I am not a medical professional, and this tool must not be considered a substitute for professional medical advice, diagnosis, or treatment. The information and outputs provided are for personal and experimental use only.
Due to the inherent limitations of binaural processing—including inter-hemispheric delays, habituation, fatigue effects, and the brain’s own corrective mechanisms—the alignment results produced by this tool may be inaccurate. As a consequence, adjustments to the frequency allocation table based on these results could potentially make hearing outcomes worse rather than better. For this reason, any use of the tool to modify configured frequencies should only be considered if the alignment results prove to be stable, reproducible, and reliable.
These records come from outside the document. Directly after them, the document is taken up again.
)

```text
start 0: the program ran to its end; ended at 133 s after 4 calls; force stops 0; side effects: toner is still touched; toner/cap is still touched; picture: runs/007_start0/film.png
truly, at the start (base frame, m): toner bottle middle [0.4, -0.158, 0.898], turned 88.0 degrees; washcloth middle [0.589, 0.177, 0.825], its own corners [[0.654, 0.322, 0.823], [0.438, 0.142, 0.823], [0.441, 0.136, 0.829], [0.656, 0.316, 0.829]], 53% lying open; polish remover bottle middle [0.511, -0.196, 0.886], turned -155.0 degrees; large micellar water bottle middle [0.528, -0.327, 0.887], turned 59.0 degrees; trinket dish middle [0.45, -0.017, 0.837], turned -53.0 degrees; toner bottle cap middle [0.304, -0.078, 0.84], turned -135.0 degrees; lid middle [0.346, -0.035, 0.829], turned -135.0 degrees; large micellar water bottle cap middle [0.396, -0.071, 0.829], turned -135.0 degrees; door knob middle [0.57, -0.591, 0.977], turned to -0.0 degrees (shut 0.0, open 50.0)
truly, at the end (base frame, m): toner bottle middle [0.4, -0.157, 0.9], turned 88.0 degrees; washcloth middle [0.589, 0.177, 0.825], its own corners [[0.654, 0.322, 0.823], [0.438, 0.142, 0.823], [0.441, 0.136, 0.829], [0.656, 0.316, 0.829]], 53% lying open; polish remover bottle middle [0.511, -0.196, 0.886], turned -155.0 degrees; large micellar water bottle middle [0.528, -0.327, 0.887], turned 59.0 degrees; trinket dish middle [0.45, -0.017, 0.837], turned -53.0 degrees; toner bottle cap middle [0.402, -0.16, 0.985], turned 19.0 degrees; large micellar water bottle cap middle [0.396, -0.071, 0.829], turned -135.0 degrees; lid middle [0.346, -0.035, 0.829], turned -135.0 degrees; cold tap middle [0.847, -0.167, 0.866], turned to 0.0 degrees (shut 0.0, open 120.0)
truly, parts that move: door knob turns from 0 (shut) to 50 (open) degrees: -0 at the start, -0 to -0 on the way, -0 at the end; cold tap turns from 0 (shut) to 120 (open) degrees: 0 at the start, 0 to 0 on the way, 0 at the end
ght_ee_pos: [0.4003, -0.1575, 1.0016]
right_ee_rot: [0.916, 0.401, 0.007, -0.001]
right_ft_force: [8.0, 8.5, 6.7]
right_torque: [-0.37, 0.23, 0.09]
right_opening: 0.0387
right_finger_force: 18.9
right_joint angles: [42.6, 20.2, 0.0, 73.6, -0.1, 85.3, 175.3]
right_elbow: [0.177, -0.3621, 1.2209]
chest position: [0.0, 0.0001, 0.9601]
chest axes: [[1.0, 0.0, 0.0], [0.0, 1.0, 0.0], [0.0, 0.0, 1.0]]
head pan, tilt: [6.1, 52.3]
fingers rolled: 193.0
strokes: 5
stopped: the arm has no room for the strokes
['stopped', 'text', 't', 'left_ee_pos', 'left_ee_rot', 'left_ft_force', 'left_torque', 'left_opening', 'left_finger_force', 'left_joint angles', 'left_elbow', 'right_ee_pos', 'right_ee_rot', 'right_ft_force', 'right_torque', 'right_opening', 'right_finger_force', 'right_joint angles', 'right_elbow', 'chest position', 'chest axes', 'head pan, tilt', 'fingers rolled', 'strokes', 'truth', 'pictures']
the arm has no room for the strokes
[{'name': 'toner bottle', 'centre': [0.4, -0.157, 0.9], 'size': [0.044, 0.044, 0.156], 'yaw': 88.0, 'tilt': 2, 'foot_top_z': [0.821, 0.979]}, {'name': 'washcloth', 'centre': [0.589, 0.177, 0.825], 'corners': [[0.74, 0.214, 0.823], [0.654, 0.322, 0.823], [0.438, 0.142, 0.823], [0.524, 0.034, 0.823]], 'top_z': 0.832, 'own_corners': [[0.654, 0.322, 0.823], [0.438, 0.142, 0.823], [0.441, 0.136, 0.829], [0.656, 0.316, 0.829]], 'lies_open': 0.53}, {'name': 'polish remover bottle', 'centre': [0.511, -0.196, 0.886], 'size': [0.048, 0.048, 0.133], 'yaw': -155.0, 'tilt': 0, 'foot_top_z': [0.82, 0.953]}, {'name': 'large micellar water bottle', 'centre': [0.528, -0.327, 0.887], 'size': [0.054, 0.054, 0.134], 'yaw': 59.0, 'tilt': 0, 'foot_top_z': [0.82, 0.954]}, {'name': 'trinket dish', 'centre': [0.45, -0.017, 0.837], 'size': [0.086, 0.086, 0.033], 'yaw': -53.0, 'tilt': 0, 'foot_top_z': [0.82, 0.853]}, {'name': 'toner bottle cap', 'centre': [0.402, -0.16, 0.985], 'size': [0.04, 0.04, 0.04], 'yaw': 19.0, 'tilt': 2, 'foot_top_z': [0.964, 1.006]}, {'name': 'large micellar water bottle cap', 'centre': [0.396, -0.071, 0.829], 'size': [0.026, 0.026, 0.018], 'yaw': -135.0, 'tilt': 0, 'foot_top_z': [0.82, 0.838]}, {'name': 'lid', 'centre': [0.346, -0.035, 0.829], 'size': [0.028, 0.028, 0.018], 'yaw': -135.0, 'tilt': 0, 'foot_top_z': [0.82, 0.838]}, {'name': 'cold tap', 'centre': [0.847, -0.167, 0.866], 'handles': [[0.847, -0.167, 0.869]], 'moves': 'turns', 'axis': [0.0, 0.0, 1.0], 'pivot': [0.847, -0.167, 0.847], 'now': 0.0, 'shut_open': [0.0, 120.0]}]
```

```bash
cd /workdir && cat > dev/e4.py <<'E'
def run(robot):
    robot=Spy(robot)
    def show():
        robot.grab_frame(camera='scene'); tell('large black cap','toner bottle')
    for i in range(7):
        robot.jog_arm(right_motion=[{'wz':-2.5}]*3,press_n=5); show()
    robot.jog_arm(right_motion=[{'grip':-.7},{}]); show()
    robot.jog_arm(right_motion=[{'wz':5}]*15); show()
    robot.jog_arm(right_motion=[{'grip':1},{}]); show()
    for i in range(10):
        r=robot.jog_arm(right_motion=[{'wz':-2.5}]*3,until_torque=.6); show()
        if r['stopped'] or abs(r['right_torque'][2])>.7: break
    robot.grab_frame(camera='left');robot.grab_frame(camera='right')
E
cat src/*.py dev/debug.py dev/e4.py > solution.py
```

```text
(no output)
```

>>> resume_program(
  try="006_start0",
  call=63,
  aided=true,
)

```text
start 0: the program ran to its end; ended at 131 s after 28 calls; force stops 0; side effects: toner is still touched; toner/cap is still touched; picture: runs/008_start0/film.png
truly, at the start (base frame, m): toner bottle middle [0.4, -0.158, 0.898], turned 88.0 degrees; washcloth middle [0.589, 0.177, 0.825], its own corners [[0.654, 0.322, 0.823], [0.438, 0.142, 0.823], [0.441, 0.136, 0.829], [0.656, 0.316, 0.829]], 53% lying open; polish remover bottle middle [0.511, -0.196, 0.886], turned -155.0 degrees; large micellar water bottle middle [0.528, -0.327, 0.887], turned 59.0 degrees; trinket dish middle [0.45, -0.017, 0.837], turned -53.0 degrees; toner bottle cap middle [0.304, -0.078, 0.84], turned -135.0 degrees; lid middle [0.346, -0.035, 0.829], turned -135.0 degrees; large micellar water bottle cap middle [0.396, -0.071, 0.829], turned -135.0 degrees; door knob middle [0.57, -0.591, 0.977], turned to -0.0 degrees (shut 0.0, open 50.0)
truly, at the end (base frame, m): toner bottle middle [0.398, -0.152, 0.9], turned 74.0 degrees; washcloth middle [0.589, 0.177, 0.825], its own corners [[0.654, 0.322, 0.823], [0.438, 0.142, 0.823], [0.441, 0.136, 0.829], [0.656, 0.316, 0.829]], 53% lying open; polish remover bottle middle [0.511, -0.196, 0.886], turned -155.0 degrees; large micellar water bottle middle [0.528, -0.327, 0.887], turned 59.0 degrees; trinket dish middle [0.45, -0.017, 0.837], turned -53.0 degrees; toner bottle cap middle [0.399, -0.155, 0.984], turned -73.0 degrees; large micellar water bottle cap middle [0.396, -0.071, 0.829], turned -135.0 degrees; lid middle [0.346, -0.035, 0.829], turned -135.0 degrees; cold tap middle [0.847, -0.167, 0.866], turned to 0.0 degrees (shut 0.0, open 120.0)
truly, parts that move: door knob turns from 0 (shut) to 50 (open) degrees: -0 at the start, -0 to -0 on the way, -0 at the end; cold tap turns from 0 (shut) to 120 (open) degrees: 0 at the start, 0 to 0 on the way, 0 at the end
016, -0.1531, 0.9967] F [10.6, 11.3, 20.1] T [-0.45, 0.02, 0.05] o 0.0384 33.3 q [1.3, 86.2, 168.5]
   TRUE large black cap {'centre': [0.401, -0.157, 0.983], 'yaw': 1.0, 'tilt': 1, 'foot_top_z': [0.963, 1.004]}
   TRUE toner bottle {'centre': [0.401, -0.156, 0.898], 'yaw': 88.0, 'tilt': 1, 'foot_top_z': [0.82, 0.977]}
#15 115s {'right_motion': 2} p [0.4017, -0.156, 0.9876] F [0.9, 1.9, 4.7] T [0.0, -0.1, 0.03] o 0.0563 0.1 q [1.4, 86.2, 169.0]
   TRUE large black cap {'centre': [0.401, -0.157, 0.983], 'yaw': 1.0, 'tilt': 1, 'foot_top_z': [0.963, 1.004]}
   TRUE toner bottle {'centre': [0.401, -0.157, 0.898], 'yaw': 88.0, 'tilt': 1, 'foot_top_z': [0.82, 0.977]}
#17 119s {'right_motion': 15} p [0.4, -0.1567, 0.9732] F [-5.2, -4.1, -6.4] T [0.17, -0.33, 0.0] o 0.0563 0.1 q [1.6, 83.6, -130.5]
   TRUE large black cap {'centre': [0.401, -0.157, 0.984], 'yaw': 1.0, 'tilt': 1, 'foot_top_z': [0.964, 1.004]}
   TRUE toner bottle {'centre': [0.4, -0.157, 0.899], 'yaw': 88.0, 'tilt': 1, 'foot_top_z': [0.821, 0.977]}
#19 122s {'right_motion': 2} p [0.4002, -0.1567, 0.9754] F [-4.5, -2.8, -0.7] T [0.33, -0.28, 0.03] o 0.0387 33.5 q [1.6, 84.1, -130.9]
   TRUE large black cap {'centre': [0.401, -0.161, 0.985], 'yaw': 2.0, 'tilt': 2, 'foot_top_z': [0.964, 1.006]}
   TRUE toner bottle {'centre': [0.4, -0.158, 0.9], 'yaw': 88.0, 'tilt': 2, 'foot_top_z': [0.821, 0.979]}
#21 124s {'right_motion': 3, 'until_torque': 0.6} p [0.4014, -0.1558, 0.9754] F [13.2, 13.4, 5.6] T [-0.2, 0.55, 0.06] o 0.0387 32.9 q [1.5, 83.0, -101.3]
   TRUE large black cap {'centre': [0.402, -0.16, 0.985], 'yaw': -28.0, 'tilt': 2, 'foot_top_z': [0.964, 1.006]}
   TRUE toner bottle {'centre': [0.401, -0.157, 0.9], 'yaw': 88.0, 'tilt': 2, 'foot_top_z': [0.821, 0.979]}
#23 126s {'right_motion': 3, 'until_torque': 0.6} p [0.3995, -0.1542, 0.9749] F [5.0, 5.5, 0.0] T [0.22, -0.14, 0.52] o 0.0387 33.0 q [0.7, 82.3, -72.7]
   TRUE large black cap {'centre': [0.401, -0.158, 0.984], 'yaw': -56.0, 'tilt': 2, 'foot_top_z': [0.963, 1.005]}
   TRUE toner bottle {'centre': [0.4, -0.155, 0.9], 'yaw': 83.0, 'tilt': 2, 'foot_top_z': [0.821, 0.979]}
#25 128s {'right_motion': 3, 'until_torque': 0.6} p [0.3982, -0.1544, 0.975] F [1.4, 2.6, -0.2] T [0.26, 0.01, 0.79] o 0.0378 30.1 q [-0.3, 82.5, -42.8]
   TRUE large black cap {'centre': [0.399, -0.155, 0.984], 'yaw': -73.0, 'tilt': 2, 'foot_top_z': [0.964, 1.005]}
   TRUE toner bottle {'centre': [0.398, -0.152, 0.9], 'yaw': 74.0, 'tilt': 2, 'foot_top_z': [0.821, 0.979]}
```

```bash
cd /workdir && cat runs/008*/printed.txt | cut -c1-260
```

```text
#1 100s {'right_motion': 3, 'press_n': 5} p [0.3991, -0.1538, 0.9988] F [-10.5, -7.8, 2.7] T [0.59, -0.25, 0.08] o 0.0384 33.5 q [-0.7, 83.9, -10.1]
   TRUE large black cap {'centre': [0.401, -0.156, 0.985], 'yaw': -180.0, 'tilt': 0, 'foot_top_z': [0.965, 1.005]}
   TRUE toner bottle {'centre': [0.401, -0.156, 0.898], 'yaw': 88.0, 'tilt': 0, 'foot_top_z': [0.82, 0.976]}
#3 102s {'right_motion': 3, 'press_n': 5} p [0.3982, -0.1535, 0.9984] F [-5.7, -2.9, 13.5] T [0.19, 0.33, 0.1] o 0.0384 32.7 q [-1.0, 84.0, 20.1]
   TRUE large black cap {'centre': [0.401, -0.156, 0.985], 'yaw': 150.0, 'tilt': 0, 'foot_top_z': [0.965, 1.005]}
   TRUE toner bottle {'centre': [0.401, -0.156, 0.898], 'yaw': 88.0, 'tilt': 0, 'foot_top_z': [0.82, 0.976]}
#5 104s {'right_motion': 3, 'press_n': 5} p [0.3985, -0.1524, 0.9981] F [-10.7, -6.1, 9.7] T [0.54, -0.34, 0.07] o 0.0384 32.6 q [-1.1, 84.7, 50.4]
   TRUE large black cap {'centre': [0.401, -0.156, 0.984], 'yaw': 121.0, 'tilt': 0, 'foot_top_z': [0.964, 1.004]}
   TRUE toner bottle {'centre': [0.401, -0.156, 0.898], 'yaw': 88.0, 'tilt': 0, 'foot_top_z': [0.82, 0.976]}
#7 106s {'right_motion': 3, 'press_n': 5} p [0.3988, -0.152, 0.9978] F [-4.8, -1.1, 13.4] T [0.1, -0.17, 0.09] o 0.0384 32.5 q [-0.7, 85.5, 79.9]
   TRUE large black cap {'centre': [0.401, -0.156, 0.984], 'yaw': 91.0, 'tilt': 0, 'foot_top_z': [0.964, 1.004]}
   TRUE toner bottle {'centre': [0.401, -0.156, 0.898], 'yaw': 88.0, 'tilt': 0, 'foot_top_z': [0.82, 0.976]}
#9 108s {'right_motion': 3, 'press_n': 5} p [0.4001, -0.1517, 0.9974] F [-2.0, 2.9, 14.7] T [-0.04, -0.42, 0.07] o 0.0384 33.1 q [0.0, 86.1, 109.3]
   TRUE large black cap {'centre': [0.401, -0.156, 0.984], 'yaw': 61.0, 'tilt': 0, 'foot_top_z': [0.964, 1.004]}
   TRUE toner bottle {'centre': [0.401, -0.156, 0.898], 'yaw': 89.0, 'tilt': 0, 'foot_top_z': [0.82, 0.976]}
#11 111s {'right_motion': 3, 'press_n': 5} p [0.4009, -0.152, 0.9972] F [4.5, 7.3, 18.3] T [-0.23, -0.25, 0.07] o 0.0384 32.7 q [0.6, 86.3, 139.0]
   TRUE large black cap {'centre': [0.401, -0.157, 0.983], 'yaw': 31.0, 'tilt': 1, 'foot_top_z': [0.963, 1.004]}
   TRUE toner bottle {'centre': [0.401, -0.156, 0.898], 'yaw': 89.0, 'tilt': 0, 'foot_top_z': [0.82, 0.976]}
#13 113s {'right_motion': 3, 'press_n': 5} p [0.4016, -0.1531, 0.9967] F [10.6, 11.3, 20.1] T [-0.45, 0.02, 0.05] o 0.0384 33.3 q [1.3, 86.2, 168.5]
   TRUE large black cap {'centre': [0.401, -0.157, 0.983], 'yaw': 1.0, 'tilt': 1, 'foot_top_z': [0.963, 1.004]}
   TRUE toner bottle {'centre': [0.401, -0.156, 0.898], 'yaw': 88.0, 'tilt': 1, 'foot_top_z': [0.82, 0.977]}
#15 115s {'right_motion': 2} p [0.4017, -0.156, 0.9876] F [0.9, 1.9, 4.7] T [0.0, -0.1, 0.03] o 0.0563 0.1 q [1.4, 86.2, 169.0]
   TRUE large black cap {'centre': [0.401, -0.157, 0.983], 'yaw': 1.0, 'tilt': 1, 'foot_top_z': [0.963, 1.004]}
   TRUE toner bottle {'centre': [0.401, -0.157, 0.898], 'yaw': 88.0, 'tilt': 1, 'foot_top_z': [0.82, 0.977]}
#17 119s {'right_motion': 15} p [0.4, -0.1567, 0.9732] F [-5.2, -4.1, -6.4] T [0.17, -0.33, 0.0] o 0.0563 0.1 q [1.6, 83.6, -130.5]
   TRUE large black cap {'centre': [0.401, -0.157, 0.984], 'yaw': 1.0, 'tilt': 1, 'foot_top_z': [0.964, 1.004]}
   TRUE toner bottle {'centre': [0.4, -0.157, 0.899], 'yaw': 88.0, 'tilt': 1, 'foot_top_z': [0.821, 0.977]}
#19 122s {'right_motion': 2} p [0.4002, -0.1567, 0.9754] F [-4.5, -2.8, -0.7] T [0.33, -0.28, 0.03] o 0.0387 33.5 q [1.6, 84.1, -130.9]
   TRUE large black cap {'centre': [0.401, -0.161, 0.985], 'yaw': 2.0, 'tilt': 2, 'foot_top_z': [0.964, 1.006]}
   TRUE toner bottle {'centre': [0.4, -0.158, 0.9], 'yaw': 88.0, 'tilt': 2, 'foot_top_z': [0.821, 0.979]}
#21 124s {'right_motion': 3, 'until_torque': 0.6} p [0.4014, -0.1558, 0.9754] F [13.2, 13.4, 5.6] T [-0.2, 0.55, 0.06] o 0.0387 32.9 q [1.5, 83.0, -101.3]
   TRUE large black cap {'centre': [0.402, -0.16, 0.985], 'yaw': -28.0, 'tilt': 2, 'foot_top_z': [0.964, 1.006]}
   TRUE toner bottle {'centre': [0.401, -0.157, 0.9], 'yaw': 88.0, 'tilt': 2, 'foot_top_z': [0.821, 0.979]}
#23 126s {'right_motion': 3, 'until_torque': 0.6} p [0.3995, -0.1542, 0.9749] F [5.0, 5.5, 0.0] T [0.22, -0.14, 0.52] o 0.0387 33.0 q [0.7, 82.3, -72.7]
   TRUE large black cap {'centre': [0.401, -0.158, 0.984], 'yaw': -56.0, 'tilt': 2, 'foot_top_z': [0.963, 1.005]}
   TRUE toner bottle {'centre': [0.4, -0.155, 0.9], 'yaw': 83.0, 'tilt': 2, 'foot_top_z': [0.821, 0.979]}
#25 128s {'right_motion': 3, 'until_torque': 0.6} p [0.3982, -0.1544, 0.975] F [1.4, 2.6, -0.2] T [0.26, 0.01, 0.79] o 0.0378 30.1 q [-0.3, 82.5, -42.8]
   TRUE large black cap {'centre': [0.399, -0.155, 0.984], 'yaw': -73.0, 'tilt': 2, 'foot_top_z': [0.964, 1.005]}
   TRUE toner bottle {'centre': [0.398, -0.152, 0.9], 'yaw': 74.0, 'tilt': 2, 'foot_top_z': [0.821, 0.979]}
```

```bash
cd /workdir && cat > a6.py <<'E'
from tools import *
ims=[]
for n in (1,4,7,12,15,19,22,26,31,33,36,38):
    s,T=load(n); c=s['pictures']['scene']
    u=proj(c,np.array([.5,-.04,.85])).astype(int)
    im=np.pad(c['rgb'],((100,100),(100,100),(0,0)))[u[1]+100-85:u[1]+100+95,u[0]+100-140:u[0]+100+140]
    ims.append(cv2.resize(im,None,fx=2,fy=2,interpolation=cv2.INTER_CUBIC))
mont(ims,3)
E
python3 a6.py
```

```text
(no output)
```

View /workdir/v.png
Even in that case I cannot guarantee that the outputs will improve hearing outcomes, and I accept no responsibility or liability for any issues that may arise from using this tool. Users with cochlear implants should always consult qualified specialists—such as ENT physicians, audiologists, or clinicians at a cochlear implant center—for guidance regarding their individual situation. By using this tool, you acknowledge that you do so at your own risk and responsibility.
This tool is provided as open-source software under the MIT license. I warmly welcome any kind of feedback—whether from cochlear implant users or healthcare professionals—to help improve its usefulness and reliability.
This project includes code generated with AI tools, I have included instructions to recreate it in the project.
I would like to express my gratitude to the staff at ENT clinics, CI rehabilitation centers, cochlear implant manufacturers, and the medical research community for their excellent and invaluable work, which is so essential for patients with hearing loss and has inspired me to develop this project.